Почему я допустил промах в разговоре с доктором Онирификом? Я вовсе не собирался в тот вечер говорить о евреях – я собирался поговорить о «Дороге к Риму». Я буквально загорелся этой книгой Хилари Беллока. Впечатлительный, тонкий человек, ученый, для которого вся европейская история была живой картиной памяти, он решил отправиться пешком из Парижа в Рим, взяв с собой только заплечный мешок и палку. Как решил, так и сделал. По дороге с ним происходило все, что должно происходить по дороге. Для меня в этой книге впервые открылось различие между процессом и целью, я впервые осознал, что целью жизни является сама жизнь. Как я завидовал Хилари Беллоку и его приключениям! И по сегодняшний день на уголках страниц его книги я вижу беглые карандашные наброски стен и шпилей, башенок и бастионов. Стоит произнести название книги, и я снова сижу среди этих полей, стою на причудливом средневековом мостике или дремлю на берегу тихого канала в сердце Франции. Я никогда и не мечтал, что смогу воочию увидеть эту страну, пройти по ее полям, постоять на том же мосту, проплыть по тем же самым каналам. Со мной такого случиться не может. Я был обречен!

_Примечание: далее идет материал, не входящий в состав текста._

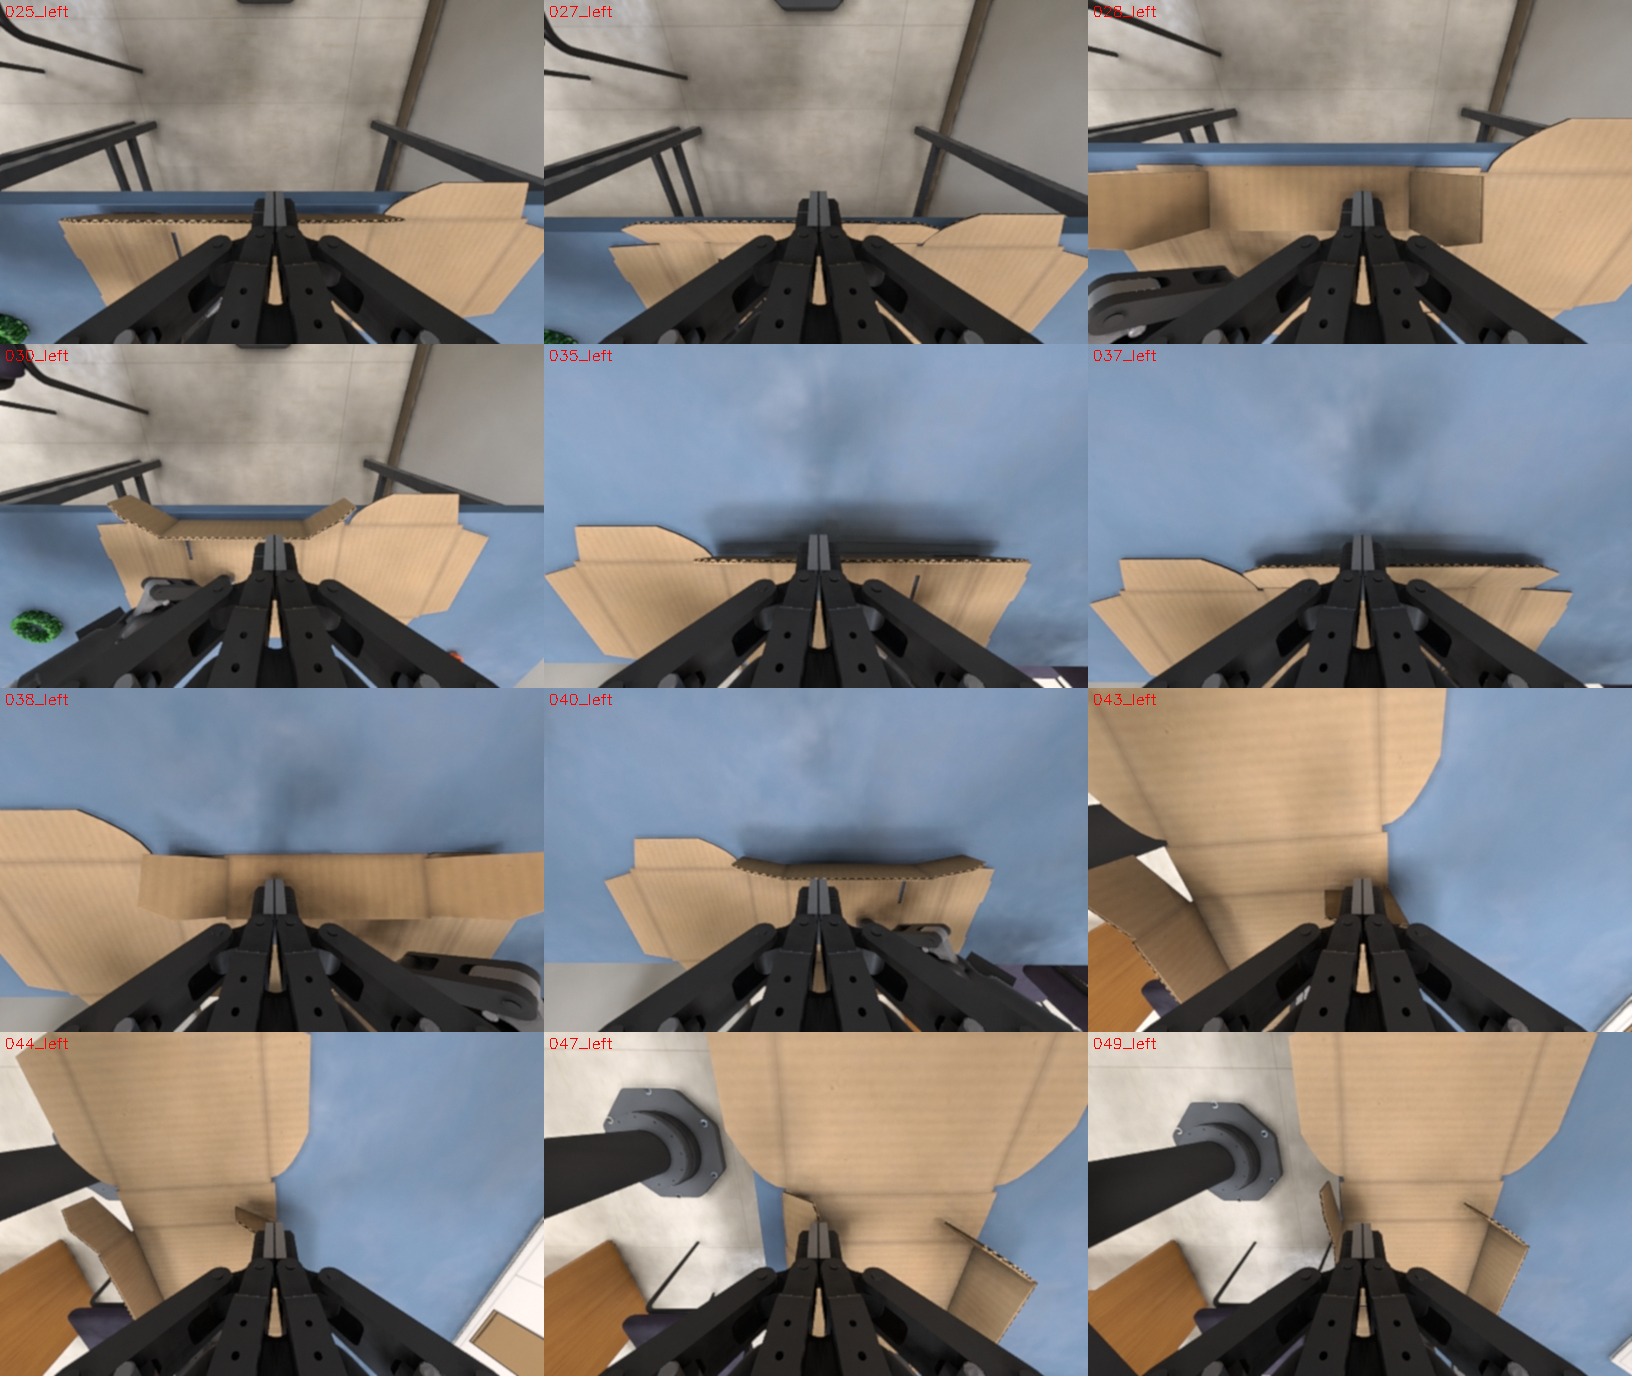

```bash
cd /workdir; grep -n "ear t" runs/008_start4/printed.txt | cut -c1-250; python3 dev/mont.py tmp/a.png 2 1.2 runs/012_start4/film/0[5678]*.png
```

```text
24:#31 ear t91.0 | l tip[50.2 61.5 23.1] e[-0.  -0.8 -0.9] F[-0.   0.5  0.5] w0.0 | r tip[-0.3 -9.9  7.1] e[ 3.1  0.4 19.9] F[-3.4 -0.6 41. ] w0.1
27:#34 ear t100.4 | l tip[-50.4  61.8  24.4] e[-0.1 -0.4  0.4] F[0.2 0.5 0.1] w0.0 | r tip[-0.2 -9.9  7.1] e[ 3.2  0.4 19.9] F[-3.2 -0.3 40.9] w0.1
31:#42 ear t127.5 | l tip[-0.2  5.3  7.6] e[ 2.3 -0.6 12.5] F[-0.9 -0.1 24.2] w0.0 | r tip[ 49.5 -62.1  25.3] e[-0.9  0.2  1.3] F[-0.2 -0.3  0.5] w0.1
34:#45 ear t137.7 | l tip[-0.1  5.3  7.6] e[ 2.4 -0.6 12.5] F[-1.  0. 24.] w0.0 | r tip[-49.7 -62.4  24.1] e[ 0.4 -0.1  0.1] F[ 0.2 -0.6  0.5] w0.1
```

Когда сегодня я думаю об уловке, которая помогла мне освободиться, когда думаю, что вырвался из тюрьмы лишь потому, что та, которую я любил, захотела от меня отделаться, грустная растерянная улыбка появляется на моем лице. Как все переплетено и запутано! Мы благодарим того, кто всаживает нож нам в спину, мы убегаем от того, кто стремится нам помочь, мы поздравляем себя с удачей, не подозревая, что удача может обернуться трясиной, из которой не выберешься. Мы мчимся вперед, а голова обращена в сторону; очертя голову, несемся мы прямо к западне. И у нас нет другого пути – только в тупик.
Я иду по Бронксу. Пять или шесть кварталов – как раз хватает времени и пространства, чтобы закрутиться в штопор. Это здесь меня будет ждать Мона. Она нежно обнимет меня, мы так не обнимались прежде. Только пару часов проведем мы вместе, а потом она уйдет, отправится в дансинг – ведь она все еще танцует по таксе. Я буду крепко спать, когда в три или четыре часа она вернется. Она надует губы, она будет кукситься, если я не проснусь, не потянусь к ней, не скажу, что я ее люблю. Каждую ночь ей надо так много рассказать мне, и никогда не хватает времени на такие рассказы. Мы приходим и уходим, как поезда. Это и есть начало нашей жизни вдвоем.